While any industry can hire lobbyists, few can marshal tens of thousands of older citizens to accuse politicians of trying to take away their lifelines. That ability, say lawmakers and their staff members, is the real clout of home medical equipment companies and other industries that sell to the elderly.

When Congress proposed cutting oxygen payments last year, for instance, trade groups and companies began warning patients that if the law changed, there might be no one to repair their equipment or provide emergency services.

'I’m scared to death that they are going to cut us off,' said Beverly Karagin of Morning Sun, Iowa, whose husband has used oxygen equipment for about 11 years. Mrs. Karagin wrote her senators and congressman after her oxygen delivery company told her about proposed payment cuts, she said.

'If something goes wrong with the machine and Medicare won’t pay to repair it, my husband could die,' Mrs. Karagin said in an interview. 'I told them that this is a matter of life and death.'

Lawmakers say such fears are unfounded.

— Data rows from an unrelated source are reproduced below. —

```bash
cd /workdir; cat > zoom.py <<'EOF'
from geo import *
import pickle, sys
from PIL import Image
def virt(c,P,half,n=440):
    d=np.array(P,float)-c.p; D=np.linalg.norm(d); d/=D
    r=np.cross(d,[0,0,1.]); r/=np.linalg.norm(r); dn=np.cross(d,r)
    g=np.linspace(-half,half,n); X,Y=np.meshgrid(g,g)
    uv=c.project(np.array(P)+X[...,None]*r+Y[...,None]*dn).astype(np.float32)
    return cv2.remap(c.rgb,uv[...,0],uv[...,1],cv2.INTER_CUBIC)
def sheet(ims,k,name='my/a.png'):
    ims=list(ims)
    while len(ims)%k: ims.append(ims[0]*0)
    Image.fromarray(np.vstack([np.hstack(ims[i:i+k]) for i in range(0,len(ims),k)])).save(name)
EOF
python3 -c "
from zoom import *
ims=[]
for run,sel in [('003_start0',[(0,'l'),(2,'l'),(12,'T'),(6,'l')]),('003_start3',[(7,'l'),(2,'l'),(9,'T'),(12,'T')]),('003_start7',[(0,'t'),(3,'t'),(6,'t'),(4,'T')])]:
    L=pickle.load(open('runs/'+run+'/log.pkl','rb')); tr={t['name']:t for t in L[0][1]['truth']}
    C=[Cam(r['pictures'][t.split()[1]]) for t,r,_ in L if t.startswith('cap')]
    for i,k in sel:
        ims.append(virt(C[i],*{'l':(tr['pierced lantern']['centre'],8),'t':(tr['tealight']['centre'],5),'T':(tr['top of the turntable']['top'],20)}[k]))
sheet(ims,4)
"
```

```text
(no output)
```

After patients take ownership of the equipment, Medicare pays for repairing machines and backup systems.

Even so, last year 'our office received over a thousand phone calls from oxygen patients in two days, and all of them said they were going to die if we passed this law,' said a high-ranking Congressional staff member who requested anonymity because he was not authorized to speak to the media.



Stealth lobbying, it's as American as apple pie.


Of course, seniors will not be well served in the long run if the Medicare program wastes huge amounts of money overpaying for oxygen and canes, and thus does not have the money to pay for other health care services that might also be of value. As we have noted before, Medicare payments to primary care and cognitive physicians started off low, and have failed to keep up with inflation (see post here). Meanwhile, they shadowy RBRVS Update Committee (RUC) manages to continually boost what Medicare pays for procedures (see posts here and here). Medicare requires physicians to follow arcane and impenetrable rules, and fulfill burdensome bureaucratic requirements (see post here). The result is that primary care is dying off. All for overpriced canes and oxygen tanks.

We clearly need to push Medicare into a rational, transparent reimbursement system that does not penalize primary care and other cognitive physicians.

This is also a reminder that those who put their faith in establishing a single payer health care system to cover all US citizens may be sorely disappointed. If a single payer system continues the irrationality, opacity, and susceptibility to political influence of our current single payer system, having such a system cover everyone might just make things worse.

2 comments:

Unknown said...

Roy,
Great post highlighting how Medicare's approach helps to raise health care spend through its lax/ random approach to supplier payment. A top-down system never reflects pricing that ensures sufficient supply at market-level prices.

I have a similar post on how the lack of pricing transparency and poor collection practices are making the poorest accountable for massive (and unfair) hospital bills due to cost-shifting on my blog

Anonymous said...

The January France magazine has an interesting note that on 30 September France will no longer offer free medical care to those EU members under the age of 65. This is an effort to promote a work ethic along with controlling cost.

While we look upon the EU as some sort of shining light in terms of social care, the reality is they are dealing with an influx of immigrants wanting only their social services. The Danes have recently instituted new rules on citizenship and other countries are instituting programs to lessen the state's responsibility for all social services.

While many look to a single payer system as a panacea for society's problems, we must also be willing to institute the same cost controls on patient usage and corporate profit.